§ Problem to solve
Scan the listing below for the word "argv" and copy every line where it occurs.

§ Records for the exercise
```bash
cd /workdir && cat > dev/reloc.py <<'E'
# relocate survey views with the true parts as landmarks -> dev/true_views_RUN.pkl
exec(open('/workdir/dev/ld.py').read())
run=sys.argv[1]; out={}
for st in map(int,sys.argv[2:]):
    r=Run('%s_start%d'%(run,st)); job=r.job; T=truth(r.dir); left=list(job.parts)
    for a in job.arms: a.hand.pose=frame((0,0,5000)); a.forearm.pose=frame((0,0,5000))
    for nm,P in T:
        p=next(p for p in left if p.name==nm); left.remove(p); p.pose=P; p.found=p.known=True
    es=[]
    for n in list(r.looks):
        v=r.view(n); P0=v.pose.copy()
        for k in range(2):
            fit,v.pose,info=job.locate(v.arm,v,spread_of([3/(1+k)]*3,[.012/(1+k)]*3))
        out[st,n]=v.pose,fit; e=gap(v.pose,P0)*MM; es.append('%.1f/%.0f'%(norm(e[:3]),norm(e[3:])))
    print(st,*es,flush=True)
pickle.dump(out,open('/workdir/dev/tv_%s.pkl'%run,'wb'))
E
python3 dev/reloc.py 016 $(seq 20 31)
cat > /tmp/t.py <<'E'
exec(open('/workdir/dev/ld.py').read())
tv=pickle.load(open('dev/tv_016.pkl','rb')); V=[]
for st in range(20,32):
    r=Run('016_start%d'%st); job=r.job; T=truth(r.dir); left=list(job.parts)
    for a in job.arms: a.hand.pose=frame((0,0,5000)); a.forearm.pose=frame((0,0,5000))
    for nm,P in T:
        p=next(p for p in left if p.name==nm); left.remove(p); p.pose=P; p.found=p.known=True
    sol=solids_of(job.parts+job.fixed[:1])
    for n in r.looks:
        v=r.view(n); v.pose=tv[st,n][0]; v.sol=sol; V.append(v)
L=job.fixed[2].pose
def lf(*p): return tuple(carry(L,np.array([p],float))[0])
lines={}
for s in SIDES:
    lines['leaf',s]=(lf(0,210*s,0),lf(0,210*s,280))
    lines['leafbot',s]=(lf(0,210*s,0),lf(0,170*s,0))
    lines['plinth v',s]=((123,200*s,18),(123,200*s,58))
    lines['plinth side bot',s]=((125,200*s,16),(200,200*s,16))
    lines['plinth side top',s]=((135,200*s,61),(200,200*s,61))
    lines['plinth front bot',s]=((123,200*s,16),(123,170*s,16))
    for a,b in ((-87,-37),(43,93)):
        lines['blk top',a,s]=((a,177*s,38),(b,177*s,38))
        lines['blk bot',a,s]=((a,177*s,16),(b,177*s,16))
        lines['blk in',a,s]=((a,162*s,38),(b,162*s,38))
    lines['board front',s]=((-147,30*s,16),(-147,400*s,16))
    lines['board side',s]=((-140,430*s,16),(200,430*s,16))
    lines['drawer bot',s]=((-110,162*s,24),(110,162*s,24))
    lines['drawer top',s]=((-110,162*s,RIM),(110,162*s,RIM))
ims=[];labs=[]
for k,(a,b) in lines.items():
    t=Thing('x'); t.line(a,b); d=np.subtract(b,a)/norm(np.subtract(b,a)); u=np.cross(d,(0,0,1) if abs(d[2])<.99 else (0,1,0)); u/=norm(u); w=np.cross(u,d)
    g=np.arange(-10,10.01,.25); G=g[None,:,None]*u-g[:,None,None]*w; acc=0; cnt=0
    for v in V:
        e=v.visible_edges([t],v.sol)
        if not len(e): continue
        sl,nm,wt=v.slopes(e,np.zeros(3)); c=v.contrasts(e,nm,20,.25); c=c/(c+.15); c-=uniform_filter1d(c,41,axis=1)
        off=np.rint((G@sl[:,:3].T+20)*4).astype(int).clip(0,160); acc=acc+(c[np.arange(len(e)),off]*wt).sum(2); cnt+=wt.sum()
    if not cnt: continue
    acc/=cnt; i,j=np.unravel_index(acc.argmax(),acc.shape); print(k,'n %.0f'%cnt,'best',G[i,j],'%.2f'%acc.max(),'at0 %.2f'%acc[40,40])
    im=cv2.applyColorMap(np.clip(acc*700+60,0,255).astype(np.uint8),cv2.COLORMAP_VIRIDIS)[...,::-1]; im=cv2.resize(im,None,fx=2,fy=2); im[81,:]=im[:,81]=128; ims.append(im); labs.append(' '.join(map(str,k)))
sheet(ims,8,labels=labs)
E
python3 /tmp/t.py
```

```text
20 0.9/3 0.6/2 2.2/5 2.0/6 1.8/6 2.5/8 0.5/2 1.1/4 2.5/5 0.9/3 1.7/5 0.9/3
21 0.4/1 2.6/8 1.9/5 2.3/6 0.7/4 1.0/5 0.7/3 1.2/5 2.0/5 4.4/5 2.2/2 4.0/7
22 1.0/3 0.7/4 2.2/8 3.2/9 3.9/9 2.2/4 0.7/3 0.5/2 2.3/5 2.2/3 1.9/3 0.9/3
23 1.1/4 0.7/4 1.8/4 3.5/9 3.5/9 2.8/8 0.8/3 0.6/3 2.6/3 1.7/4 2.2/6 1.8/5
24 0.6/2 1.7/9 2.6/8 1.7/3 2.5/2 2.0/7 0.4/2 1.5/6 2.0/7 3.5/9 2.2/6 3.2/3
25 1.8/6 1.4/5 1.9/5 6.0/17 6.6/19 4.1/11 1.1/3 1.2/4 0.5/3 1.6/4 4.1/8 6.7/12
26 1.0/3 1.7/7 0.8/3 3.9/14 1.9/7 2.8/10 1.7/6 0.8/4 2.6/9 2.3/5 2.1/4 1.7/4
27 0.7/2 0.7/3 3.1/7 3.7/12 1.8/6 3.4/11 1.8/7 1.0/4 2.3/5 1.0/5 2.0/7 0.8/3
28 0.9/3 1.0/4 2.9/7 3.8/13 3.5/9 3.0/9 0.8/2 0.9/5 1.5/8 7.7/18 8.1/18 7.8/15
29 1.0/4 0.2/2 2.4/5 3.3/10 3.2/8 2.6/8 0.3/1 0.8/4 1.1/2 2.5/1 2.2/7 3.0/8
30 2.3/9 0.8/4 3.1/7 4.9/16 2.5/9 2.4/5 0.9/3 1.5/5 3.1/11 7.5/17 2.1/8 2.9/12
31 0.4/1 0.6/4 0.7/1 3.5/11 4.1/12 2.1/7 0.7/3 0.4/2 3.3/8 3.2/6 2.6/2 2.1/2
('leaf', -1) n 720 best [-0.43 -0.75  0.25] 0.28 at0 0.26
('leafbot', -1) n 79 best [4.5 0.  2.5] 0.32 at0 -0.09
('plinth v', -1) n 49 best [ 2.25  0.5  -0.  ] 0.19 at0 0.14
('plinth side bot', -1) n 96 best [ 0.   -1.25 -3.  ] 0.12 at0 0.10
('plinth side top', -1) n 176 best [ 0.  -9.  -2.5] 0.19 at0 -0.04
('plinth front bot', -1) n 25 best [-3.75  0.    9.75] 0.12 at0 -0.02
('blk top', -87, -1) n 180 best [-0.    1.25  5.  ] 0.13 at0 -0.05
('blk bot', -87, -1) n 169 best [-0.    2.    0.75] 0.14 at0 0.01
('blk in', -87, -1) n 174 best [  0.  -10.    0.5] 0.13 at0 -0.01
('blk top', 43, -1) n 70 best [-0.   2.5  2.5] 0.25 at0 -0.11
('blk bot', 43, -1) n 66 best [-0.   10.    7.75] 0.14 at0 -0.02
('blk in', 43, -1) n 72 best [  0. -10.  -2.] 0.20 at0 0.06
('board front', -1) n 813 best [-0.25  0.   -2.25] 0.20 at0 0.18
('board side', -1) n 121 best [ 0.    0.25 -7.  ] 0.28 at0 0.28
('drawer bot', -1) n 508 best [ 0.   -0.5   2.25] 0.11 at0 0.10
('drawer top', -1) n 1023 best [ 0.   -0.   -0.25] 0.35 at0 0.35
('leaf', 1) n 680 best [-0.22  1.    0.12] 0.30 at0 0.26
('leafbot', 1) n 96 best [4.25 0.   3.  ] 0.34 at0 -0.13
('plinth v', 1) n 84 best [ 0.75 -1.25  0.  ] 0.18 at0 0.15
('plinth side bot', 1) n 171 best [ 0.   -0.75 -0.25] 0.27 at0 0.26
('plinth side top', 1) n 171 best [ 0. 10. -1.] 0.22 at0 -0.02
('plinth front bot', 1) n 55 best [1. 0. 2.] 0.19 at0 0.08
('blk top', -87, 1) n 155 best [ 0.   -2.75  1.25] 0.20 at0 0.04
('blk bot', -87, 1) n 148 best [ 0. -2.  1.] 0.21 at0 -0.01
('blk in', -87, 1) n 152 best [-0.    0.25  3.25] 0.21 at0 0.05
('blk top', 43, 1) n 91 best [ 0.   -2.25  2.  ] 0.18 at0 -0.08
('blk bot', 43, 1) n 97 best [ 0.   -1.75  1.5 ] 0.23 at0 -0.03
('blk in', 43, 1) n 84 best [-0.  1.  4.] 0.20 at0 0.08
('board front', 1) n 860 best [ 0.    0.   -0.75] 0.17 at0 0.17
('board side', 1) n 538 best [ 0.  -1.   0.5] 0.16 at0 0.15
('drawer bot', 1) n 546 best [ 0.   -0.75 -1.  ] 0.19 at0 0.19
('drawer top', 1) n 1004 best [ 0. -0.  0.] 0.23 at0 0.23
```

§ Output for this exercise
run=sys.argv[1]; out={}
for st in map(int,sys.argv[2:]):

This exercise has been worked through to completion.